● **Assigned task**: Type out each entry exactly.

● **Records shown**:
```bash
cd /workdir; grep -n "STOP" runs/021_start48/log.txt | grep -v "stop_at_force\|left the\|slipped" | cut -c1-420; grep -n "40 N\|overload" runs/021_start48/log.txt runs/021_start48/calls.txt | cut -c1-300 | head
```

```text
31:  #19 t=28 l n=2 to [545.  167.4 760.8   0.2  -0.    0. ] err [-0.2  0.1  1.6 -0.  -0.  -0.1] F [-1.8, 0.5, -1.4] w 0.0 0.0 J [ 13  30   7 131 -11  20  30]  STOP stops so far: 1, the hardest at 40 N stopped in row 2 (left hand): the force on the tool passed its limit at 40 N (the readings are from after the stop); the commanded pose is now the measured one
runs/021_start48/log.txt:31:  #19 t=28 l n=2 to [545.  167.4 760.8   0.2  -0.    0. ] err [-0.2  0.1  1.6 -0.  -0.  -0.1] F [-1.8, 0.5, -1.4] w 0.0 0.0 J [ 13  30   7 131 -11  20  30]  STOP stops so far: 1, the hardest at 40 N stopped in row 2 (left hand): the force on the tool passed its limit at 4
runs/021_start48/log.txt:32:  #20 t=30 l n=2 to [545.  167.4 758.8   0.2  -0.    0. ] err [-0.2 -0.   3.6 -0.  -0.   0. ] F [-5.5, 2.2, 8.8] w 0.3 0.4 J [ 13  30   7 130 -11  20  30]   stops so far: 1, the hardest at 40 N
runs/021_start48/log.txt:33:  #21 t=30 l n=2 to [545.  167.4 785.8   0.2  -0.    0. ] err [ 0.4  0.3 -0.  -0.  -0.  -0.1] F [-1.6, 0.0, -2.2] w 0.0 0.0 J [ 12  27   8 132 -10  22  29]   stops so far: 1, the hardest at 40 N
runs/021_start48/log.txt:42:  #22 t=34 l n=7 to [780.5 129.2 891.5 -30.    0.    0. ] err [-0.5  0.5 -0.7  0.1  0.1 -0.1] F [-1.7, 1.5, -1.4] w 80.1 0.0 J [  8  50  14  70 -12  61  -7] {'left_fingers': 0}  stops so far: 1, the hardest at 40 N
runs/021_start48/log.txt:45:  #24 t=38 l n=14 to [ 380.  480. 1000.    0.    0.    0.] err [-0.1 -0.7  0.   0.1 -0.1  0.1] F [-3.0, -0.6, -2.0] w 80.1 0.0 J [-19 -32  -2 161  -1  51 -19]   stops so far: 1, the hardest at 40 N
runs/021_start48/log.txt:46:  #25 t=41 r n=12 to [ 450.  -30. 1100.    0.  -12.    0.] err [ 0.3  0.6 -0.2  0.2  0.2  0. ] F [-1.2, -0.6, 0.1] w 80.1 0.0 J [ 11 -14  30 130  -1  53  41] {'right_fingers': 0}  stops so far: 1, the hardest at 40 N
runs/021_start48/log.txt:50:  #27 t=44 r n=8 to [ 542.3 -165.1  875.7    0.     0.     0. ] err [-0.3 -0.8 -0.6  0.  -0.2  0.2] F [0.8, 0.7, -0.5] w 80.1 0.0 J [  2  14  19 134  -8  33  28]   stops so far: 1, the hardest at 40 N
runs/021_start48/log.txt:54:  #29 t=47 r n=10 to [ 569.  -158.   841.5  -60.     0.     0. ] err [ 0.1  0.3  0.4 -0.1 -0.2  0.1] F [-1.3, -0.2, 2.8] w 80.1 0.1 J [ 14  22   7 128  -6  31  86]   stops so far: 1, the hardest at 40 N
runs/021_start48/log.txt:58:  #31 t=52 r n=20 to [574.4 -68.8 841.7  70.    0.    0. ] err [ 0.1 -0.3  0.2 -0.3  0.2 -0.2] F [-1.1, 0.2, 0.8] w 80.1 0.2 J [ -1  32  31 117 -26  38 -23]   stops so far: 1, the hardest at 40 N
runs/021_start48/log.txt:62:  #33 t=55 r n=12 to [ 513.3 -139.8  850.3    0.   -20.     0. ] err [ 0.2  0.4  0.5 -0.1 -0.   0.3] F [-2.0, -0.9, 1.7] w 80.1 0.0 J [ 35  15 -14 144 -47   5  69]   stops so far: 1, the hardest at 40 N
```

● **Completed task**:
```bash
cd /workdir; grep -n "STOP" runs/021_start48/log.txt | grep -v "stop_at_force\|left the\|slipped" | cut -c1-420; grep -n "40 N\|overload" runs/021_start48/log.txt runs/021_start48/calls.txt | cut -c1-300 | head
```

```text
31:  #19 t=28 l n=2 to [545.  167.4 760.8   0.2  -0.    0. ] err [-0.2  0.1  1.6 -0.  -0.  -0.1] F [-1.8, 0.5, -1.4] w 0.0 0.0 J [ 13  30   7 131 -11  20  30]  STOP stops so far: 1, the hardest at 40 N stopped in row 2 (left hand): the force on the tool passed its limit at 40 N (the readings are from after the stop); the commanded pose is now the measured one
runs/021_start48/log.txt:31:  #19 t=28 l n=2 to [545.  167.4 760.8   0.2  -0.    0. ] err [-0.2  0.1  1.6 -0.  -0.  -0.1] F [-1.8, 0.5, -1.4] w 0.0 0.0 J [ 13  30   7 131 -11  20  30]  STOP stops so far: 1, the hardest at 40 N stopped in row 2 (left hand): the force on the tool passed its limit at 4
runs/021_start48/log.txt:32:  #20 t=30 l n=2 to [545.  167.4 758.8   0.2  -0.    0. ] err [-0.2 -0.   3.6 -0.  -0.   0. ] F [-5.5, 2.2, 8.8] w 0.3 0.4 J [ 13  30   7 130 -11  20  30]   stops so far: 1, the hardest at 40 N
runs/021_start48/log.txt:33:  #21 t=30 l n=2 to [545.  167.4 785.8   0.2  -0.    0. ] err [ 0.4  0.3 -0.  -0.  -0.  -0.1] F [-1.6, 0.0, -2.2] w 0.0 0.0 J [ 12  27   8 132 -10  22  29]   stops so far: 1, the hardest at 40 N
runs/021_start48/log.txt:42:  #22 t=34 l n=7 to [780.5 129.2 891.5 -30.    0.    0. ] err [-0.5  0.5 -0.7  0.1  0.1 -0.1] F [-1.7, 1.5, -1.4] w 80.1 0.0 J [  8  50  14  70 -12  61  -7] {'left_fingers': 0}  stops so far: 1, the hardest at 40 N
runs/021_start48/log.txt:45:  #24 t=38 l n=14 to [ 380.  480. 1000.    0.    0.    0.] err [-0.1 -0.7  0.   0.1 -0.1  0.1] F [-3.0, -0.6, -2.0] w 80.1 0.0 J [-19 -32  -2 161  -1  51 -19]   stops so far: 1, the hardest at 40 N
runs/021_start48/log.txt:46:  #25 t=41 r n=12 to [ 450.  -30. 1100.    0.  -12.    0.] err [ 0.3  0.6 -0.2  0.2  0.2  0. ] F [-1.2, -0.6, 0.1] w 80.1 0.0 J [ 11 -14  30 130  -1  53  41] {'right_fingers': 0}  stops so far: 1, the hardest at 40 N
runs/021_start48/log.txt:50:  #27 t=44 r n=8 to [ 542.3 -165.1  875.7    0.     0.     0. ] err [-0.3 -0.8 -0.6  0.  -0.2  0.2] F [0.8, 0.7, -0.5] w 80.1 0.0 J [  2  14  19 134  -8  33  28]   stops so far: 1, the hardest at 40 N
runs/021_start48/log.txt:54:  #29 t=47 r n=10 to [ 569.  -158.   841.5  -60.     0.     0. ] err [ 0.1  0.3  0.4 -0.1 -0.2  0.1] F [-1.3, -0.2, 2.8] w 80.1 0.1 J [ 14  22   7 128  -6  31  86]   stops so far: 1, the hardest at 40 N
runs/021_start48/log.txt:58:  #31 t=52 r n=20 to [574.4 -68.8 841.7  70.    0.    0. ] err [ 0.1 -0.3  0.2 -0.3  0.2 -0.2] F [-1.1, 0.2, 0.8] w 80.1 0.2 J [ -1  32  31 117 -26  38 -23]   stops so far: 1, the hardest at 40 N
runs/021_start48/log.txt:62:  #33 t=55 r n=12 to [ 513.3 -139.8  850.3    0.   -20.     0. ] err [ 0.2  0.4  0.5 -0.1 -0.   0.3] F [-2.0, -0.9, 1.7] w 80.1 0.0 J [ 35  15 -14 144 -47   5  69]   stops so far: 1, the hardest at 40 N
```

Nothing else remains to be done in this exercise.